Так оно и вышло: Шереметев проехался с князем Вяземским, с окольничим Темкиным да с писцами из Разрядного приказа по Бронной слободе, повыпытал в каждом дворе, кто какое оружие держит, заставил писцов записать всё, вплоть до рогатины, и уже на третий день Москва утихомирилась. На торгу, в Зарядье, в Китай-городе как-то сразу поопустело, обезлюдело, не стало лихих, бездельных людишек, шатавшихся целыми днями по торгу и выжидавших какой-нибудь заварушки; с Ильинки, с Варварки, с Никольской уже не скатывались на торг толпы покровских да сретенских посажан, которые всегда и зачинали бучу, а когда Шереметев во второй объезд объехал Гончарную да Огородную слободы, Москва и вовсе притаилась: тревожное затишье вновь вернулось к ней. Над Гончарной, над Кузнечной, над Звонарской слободами погустели дымы — слободчане налегли на работу. Поугомонились, попритихли, как вымерли, сретенские, покровские, евпловские сотни: сильней всех шумели, зато и сидели теперь тише всех. Даже купцы осмелели — повыезжали на торг с гостиных и постоялых дворов, где отсиживались всё то время, покуда на торгу буйствовала чернь.

Шереметев — «для пущей устрастки» — продолжал объезжать слободы.

— Нешто стоять на крымца? — допытывались у него слободчане.

— Ежели подступит, так и стоять, — уклончиво отвечал Шереметев.

— Лихо!..

— Вам бы шуметь да смутьянить… То — не лихо?!

— Без шуму, воевода, и брага не закисает!

— Ну, пошумите, поеборзитесь! Прискачет корноглазый гость — куды головы свои поденете? В Кремль проситься станете?! А как вас, татей[138], в Кремль-то пущать?

— Нешто прискачет? — ужасались слободчане.

— Ай вести дошли?..

— Вести — петух на насесте! — уклонялся Шереметев.

Его, старого ворона, трудно было вынудить даром каркнуть. «На одних подмётках семи государям служил!» — говорили про него на Москве, и не зря говорили.

Ездил Шереметев по слободам, сеял тревогу средь черни, отвлекал её от лихих намерений, а у самого в душе псы выли. Возвращаясь из объезда, утягивал он в укромный уголок Мстиславского и выпускал на него этих псов:

— Не поздравится нам от государя, боярин, ежели прознает он про сие наше самовольство.

— Замятия учинится — вовсе не поздравится, — увещевал его Мстиславский. — Неужто мы дурное измышляем?

— То — по нашему разумению, боярин… А по его?.. Как по его разумению будет? Вяземский со мной ездит, а рожея у него — хоть собакам кидай! Негодная рожея у него… Понесёт он на нас с тобой государю.

— На то и шлю его с тобой, чтоб нам пред государем оправдание было. Да вернётся государь с победой — всё радостью затмится!
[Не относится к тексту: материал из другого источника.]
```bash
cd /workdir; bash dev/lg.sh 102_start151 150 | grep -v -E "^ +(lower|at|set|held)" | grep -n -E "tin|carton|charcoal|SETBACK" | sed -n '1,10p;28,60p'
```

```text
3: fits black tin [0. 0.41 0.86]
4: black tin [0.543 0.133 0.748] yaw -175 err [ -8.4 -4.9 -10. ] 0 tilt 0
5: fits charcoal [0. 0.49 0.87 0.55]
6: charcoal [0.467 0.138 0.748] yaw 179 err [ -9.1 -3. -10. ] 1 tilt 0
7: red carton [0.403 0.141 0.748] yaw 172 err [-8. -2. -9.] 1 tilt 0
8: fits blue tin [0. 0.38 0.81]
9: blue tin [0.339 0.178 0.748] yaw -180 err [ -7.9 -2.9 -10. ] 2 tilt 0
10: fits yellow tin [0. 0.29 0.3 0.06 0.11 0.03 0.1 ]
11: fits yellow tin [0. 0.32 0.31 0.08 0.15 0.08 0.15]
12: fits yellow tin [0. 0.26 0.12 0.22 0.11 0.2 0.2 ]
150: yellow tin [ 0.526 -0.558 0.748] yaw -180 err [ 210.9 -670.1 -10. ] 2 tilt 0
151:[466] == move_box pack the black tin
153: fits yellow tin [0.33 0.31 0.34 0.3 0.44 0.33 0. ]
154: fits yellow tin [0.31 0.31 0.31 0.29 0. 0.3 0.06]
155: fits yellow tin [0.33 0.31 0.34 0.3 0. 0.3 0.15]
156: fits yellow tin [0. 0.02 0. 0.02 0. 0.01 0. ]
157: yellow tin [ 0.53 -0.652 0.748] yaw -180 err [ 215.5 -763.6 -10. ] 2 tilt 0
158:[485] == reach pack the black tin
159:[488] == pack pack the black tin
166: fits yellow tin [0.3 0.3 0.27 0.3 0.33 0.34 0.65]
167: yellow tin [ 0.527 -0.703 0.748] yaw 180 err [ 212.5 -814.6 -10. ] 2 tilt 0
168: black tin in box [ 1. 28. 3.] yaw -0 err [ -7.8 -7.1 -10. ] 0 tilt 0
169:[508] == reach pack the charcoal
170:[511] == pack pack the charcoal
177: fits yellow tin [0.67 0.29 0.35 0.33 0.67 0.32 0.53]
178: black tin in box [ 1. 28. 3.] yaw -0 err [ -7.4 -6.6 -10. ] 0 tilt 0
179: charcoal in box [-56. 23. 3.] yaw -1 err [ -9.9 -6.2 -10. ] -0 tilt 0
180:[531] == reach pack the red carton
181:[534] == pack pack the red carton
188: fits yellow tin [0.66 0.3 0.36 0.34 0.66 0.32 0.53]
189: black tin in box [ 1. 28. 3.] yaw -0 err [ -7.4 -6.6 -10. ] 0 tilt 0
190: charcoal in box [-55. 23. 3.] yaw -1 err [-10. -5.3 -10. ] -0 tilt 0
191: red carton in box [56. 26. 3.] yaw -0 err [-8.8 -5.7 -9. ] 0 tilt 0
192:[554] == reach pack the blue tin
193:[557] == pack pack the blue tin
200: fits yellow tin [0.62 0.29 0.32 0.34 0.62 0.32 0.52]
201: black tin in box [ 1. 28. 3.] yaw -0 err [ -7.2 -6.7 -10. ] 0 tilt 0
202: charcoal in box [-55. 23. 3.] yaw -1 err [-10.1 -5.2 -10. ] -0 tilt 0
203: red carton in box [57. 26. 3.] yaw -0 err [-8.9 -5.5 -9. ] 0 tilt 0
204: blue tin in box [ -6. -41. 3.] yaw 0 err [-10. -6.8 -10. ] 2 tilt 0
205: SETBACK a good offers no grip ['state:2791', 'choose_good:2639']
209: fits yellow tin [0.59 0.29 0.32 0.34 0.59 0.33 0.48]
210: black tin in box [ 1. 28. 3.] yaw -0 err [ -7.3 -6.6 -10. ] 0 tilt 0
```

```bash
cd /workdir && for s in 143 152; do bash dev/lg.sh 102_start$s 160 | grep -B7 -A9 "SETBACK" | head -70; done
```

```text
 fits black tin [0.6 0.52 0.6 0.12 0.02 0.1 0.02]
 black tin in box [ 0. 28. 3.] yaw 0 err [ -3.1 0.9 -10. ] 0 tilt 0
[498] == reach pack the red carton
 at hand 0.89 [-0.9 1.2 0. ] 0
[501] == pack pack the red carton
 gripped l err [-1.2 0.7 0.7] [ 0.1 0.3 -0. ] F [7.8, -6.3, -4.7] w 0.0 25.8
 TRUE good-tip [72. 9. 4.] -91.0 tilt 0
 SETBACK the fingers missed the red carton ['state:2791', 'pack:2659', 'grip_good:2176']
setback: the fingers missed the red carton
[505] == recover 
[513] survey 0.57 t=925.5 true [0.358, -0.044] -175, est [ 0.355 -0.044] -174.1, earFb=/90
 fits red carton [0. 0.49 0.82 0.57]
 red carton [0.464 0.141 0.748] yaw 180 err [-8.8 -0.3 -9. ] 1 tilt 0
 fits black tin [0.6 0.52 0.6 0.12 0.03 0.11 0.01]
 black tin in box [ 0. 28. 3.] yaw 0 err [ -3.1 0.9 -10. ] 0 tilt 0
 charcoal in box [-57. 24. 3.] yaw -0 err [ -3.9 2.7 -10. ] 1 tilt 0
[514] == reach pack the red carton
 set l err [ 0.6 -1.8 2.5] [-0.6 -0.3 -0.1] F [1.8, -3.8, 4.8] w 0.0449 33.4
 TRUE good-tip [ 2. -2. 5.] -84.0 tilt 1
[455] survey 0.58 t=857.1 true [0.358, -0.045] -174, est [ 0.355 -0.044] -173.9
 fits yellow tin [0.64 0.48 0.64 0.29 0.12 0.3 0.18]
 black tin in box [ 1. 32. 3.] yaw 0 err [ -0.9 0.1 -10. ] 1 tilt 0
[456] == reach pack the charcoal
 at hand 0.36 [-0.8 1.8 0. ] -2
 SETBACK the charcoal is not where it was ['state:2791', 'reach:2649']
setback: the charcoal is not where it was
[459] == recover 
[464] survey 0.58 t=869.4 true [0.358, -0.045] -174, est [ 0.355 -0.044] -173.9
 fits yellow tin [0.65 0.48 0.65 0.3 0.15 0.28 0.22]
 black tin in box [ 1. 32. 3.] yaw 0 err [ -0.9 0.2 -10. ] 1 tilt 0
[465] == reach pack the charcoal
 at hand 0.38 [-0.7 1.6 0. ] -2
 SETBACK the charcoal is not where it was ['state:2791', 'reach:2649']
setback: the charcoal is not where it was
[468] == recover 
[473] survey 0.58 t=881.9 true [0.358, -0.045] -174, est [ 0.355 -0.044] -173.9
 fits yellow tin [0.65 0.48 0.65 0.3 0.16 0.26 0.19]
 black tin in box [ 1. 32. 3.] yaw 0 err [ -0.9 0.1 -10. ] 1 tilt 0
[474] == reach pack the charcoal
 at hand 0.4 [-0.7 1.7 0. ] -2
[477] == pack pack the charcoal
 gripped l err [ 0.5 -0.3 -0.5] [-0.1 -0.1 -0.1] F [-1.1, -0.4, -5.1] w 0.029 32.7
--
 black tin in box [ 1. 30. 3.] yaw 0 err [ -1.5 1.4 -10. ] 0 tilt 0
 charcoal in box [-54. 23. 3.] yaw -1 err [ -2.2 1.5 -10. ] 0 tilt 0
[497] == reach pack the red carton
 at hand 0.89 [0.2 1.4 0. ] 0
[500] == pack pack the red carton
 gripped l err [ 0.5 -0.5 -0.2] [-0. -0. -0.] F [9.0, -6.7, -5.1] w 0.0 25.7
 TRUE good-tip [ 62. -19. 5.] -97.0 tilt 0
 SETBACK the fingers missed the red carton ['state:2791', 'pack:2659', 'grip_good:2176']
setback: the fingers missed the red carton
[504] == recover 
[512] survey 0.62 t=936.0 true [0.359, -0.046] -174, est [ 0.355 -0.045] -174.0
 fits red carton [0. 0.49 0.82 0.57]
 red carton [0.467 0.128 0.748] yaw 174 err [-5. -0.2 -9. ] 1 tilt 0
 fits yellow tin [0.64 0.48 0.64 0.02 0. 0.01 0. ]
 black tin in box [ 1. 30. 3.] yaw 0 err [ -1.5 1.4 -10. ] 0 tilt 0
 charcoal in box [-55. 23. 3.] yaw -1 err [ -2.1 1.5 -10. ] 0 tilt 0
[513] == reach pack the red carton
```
— Единое упование, боярин… Однако не отступись, гляди, коли, не дай Бог, заяростится он!.. Твоей волей в затею сию я ввязан. Не очутиться бы и мне поруч с Бельским.

— Не отступлюсь, воевода. Неужто креста на мне нет?! Не на подлое дело учинил тебя — на честное.

Однако вскоре из Новгорода-Северского, от засечной черты[139], объезжие воеводы прислали грамотку, в которой писали, что степи за Путивлем тяжело укинули снеги и в объезд по засеке, ради пустого усердия, они не ходят, ибо коньми не пройти, но лыжным ходом ходили казаки из Путивля за Сейм, вёрст на сто, и нигде крымчака не видели, и нигде крымчак не наследил.

После таких вестей Мстиславский больше не решился посылать Шереметева в слободы: ясно было, что в эту зиму татары не придут. Продолжать и дальше держать Москву в страхе перед ними Мстиславский не стал — это могло показаться подозрительным царю, тем более что по возвращении в Москву грамотка из Новгорода-Северского ему непременно должна быть показана.

Однако заботы не оставляли Мстиславского: чернь того и гляди опять могла затеять смуту. Воспрянувшие было духом бояре снова приуныли, снова посъехались в Кремль… На проездных стрельницах Кремля опустили железные решётки, а стрельцам велено было зарядить пищали дробом. Но на следующий день, ввечеру, по Можайской дороге к Москве подошёл большой обоз — это прибыл Михайло Темрюк, привёзший с собой пленных литовских воевод и царскую грамоту митрополиту — с долгожданной вестью о победе.

А утром, ещё до рассвета, Москву разбудил торжественный звон. Такого звона Москва не слыхала со времён победы над Казанью.